Гляжу я на эту Диану и глазам своим не верю! Никакая это не «Диана», а самая обыкновенная Манька-поблядушка — судомойка из шашлычной Сурена Гургеновича! Я ее даже однажды со своим Шурой Плоткиным познакомил, и Шура ее трое суток драл, как сидорову козу! У нее в шашлычной отгулы были, так она из нашей тахты семьдесят два часа не вылезала…
Потом она куда-то исчезла, и в шашлычной стали поговоривать, что Манька стала теперь «сильно крутая» — в «загранку» на корабле ходит, дело имеет только с иностранцами, и только за твердую валюту. Даже финские марки уже не берет!
— Ты давай, кушай. Кушай! Я тебе тут в мисочке всего нанес, — говорит мне Водила и поворачивается к этой Маньке-Диане:
— Здоровый у меня Кыся? Гляди, какой богатырь!..
— Видала я и поздоровей, — отвечает ему Манька. — У меня в прошлом годе был один знакомый еврейчик-корреспондент, так у него кот был в два раза больше!..
* * *
Врет, мерзавка, без зазрения совести! Я уже который год в одном и том же весе. Жаль Шура ее не слышит…

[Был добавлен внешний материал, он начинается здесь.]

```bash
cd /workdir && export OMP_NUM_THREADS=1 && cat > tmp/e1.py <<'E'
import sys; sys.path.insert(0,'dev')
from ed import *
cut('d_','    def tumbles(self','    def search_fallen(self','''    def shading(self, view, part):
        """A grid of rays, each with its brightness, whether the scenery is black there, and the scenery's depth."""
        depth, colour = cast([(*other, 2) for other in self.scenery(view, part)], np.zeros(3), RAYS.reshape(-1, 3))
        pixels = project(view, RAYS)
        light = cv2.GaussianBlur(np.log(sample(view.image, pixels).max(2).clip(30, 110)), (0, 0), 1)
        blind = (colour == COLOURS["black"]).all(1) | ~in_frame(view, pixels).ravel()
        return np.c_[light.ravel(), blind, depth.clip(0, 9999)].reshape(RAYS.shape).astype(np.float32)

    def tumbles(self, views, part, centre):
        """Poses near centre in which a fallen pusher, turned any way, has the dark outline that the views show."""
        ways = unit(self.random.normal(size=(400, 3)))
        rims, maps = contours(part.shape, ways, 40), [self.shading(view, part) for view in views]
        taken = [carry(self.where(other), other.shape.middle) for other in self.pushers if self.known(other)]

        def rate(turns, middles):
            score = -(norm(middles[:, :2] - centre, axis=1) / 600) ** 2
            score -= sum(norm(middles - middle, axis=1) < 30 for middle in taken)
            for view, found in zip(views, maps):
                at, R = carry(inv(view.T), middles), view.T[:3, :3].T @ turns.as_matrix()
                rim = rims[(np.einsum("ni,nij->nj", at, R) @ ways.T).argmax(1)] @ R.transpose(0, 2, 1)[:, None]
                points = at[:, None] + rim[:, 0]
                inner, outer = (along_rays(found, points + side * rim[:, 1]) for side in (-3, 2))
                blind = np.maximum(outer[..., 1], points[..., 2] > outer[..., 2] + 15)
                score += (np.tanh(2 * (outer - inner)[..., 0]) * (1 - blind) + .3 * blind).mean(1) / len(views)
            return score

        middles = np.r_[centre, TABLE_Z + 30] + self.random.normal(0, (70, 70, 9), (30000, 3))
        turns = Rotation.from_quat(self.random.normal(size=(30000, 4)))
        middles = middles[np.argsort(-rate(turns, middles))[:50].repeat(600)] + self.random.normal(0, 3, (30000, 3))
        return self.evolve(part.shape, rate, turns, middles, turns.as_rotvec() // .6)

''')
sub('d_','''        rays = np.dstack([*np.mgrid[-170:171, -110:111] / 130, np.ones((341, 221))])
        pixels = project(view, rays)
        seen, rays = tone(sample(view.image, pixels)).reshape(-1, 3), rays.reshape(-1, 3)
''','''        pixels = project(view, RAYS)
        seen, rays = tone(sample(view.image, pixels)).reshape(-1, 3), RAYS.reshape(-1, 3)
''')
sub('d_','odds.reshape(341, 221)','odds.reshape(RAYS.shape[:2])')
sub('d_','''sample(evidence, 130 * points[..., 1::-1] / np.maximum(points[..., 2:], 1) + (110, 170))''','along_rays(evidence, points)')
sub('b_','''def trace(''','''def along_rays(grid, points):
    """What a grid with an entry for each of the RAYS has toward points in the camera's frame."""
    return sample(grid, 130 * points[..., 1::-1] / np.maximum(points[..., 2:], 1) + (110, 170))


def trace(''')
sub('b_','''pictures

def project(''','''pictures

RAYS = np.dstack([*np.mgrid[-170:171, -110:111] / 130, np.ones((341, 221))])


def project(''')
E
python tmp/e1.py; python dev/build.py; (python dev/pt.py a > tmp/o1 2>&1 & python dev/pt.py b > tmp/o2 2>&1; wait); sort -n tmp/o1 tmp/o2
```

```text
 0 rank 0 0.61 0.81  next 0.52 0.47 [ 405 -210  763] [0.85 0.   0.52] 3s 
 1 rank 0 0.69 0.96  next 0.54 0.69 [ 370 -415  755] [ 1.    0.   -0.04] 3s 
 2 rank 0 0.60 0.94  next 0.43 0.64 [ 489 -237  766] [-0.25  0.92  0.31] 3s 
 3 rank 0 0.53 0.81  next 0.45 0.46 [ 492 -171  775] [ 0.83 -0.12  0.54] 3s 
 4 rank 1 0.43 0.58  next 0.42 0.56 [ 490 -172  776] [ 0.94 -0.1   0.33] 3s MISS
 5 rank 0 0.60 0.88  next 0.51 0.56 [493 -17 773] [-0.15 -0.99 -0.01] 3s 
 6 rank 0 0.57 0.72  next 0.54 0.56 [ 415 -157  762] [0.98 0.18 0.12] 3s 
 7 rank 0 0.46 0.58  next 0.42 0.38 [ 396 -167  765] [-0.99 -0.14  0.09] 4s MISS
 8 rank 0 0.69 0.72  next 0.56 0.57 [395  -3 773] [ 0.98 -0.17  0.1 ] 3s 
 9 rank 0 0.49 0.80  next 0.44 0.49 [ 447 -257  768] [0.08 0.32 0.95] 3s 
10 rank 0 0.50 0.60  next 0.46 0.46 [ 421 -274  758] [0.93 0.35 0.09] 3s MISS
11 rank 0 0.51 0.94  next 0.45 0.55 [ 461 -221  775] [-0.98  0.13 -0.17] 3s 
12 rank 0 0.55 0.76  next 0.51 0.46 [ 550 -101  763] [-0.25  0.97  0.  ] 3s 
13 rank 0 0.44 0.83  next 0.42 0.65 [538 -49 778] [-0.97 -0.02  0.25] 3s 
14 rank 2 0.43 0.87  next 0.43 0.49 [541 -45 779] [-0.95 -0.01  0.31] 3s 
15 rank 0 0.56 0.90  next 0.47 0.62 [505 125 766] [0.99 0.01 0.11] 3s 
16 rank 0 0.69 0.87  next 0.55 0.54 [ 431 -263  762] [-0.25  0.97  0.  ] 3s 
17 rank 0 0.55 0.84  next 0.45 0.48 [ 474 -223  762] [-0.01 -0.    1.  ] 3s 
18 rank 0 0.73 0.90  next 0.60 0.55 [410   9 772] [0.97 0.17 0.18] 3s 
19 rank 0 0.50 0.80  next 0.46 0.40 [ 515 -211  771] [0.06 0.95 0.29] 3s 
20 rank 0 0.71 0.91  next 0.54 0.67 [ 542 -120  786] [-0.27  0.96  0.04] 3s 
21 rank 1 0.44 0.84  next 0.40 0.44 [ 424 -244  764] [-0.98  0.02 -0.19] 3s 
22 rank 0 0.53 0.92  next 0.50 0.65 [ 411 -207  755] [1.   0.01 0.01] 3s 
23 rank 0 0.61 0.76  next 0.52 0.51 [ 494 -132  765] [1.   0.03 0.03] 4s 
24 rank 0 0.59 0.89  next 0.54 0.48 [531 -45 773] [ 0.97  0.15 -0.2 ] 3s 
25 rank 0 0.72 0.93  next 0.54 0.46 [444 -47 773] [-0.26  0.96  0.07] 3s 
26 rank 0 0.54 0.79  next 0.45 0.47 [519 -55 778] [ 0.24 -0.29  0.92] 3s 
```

— Только звали того кота очень грубо — «Потап», что ли?.. Или, нет «Михей», кажись… Счас уж и не помню. И этот еврейчик с ним как с человеком разговаривал. Все у нас в шашлычной ошивался. Крыс ловил — бесподобно!
— Кто? Еврейчик?! — удивился Водила.
— Да, нет! Кот его — Михей…
«Мартын», идиотка! — хотелось мне ее поправить, но, понимая всю бесполезность моих усилий, я просто спрыгнул на пол кабины и заглянул в миску. Чего там только не было! Да здравствует Водила!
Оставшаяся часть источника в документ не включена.